Fighting the devil we don't know: Kansas v. Hendricks, a case study exploring the civilization of criminal punishment and its ineffectiveness in preventing child sexual abuse.

AuthorKing, Cynthia A.

In 1984, a jury convicted Leroy Hendricks of taking "indecent liberties" with two children.(1) He served all but a few months of his sentence and was scheduled to be released to a halfway house when the Kansas legislature promulgated the Sexually Violent Predator Act ("Act").(2) The Act provided for "a civil commitment procedure for the long-term care and treatment of the sexually violent predator."(3) Hendricks objected to the Act on constitutional grounds, arguing that it violated the Double Jeopardy and Ex Post Facto Clauses of the U.S. Constitution, as well as his right to due process.(4) Although the Kansas Supreme Court agreed that the Act violated Hendricks's right to due process,(5) the U.S. Supreme Court did not. In Kansas v. Hendricks, the Court held that because "the Act does not establish criminal proceedings and ... involuntary confinement pursuant to the Act is not punitive," it did not violate the Constitution.(6)
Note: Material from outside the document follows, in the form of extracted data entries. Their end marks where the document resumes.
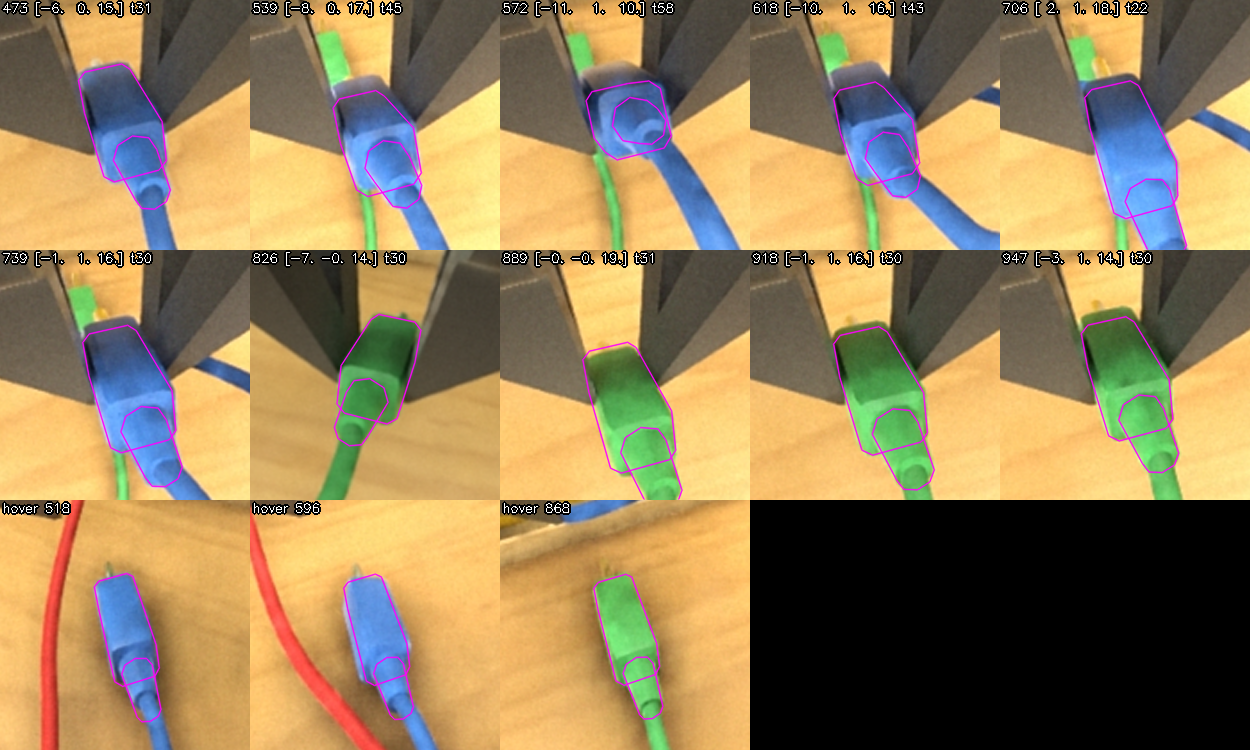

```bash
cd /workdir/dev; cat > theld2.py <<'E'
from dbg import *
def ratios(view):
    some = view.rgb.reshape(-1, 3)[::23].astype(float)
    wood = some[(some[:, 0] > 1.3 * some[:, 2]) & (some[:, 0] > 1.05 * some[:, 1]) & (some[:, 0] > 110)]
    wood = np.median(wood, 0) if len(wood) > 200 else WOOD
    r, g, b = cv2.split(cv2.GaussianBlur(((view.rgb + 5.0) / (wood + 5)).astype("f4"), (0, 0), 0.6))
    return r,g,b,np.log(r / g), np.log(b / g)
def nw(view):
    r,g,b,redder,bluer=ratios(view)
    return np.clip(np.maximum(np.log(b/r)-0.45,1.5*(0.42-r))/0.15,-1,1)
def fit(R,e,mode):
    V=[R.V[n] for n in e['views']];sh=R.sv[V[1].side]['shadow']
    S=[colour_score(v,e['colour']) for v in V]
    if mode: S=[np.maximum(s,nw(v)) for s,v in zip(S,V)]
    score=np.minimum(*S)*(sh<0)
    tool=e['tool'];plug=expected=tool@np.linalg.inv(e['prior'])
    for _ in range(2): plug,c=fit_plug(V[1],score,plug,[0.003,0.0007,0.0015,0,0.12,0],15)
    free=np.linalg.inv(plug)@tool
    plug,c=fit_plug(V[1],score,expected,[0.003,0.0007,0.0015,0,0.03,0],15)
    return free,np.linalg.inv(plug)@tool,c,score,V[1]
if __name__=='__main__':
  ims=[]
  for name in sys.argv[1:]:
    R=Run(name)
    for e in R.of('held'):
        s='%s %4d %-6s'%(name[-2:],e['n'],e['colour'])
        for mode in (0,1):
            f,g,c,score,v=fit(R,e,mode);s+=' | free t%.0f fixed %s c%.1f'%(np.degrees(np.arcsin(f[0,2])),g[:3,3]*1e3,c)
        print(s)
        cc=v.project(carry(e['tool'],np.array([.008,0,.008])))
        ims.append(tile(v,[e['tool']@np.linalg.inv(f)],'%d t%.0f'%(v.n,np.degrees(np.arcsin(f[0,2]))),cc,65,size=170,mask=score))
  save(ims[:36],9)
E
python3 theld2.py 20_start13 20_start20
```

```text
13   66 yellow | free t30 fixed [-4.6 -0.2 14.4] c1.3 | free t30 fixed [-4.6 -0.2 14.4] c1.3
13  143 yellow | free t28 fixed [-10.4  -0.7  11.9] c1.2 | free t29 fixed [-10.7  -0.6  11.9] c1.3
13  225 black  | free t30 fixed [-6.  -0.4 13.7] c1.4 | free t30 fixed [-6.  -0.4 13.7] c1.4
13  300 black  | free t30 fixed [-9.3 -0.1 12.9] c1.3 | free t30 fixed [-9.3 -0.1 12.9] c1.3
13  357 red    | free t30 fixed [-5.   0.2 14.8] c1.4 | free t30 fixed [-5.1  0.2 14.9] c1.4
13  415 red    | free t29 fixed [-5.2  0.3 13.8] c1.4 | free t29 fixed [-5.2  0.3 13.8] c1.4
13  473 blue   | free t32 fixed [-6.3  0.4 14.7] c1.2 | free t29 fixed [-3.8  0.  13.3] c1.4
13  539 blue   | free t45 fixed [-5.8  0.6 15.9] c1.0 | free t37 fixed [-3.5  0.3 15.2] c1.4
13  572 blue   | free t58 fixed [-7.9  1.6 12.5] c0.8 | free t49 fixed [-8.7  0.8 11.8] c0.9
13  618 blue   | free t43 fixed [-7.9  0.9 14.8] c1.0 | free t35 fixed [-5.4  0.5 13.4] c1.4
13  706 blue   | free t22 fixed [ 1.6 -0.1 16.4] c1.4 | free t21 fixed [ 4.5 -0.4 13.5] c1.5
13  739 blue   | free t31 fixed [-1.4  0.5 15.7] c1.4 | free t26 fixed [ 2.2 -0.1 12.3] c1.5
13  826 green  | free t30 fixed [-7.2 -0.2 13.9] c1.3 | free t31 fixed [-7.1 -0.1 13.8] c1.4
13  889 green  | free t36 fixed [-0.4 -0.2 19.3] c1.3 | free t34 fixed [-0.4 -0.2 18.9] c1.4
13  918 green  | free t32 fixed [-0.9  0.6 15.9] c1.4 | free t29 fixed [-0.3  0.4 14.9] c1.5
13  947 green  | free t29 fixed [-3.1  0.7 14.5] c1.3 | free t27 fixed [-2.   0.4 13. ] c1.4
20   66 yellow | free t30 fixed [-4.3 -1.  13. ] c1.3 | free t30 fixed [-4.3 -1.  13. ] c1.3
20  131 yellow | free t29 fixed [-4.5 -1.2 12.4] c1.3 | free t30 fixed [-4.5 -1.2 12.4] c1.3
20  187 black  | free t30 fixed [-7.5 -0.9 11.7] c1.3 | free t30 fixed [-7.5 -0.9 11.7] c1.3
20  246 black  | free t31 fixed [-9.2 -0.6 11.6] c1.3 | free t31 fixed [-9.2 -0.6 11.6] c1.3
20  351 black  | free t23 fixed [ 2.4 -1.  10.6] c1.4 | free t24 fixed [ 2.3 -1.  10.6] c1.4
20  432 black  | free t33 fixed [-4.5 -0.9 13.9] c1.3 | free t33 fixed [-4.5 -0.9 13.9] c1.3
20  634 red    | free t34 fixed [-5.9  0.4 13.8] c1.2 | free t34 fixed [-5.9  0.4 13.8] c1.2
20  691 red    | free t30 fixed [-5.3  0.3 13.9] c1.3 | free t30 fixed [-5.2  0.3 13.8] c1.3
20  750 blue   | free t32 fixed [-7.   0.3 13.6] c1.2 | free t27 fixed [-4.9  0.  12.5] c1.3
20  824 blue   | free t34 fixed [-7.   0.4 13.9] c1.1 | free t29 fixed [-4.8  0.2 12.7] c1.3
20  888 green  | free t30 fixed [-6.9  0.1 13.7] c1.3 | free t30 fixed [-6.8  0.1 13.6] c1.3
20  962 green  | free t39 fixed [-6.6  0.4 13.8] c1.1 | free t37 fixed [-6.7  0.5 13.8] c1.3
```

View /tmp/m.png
The Court's ruling had the effect of incarcerating an admitted pedophile indefinitely.(7) Society's instinctive reaction might be one of intense satisfaction that the Court protected children by permitting a legislature to banish those who prey upon them. In the broader context, however, the analytical calisthenics that the Court performed to obtain that result have sobering implications. By defining the Act as civil in nature, the Court was able to circumvent the constitutional protections the founding fathers granted to criminal defendants.(8) The Court also permitted the Kansas legislature to redefine the terms of permissible "involuntary confinement" to deny sexual offenders what few "civil" protections existed.(9) Hendricks laid the framework for states to deprive sexual offenders of individual liberty by mere legislative action. By using a faulty analytical basis and then refusing to narrow its holding to child molesters, or even to sexual offenders, the Court opened the door for state legislatures to imprison "undesirables" without judicial impediment.(10)

Arguably, the deprivation of constitutional rights to those who commit child sexual abuse is a small price to pay to assure the safety of children.(11) On an ideological level, however, the unilateral deprivation of constitutional protections is objectionable. The Constitution strives to "establish Justice ... and secure the Blessings of Liberty" to "We the People."(12) Permitting legislators to pick and choose to whom constitutional protections may apply places our entire judicial system on an insecure foundation.(13) On a practical level, by upholding the Act, the Supreme Court squandered the opportunity to force lawmakers to confront the horrific realities of child sexual abuse and target its most frequent perpetrators.(14)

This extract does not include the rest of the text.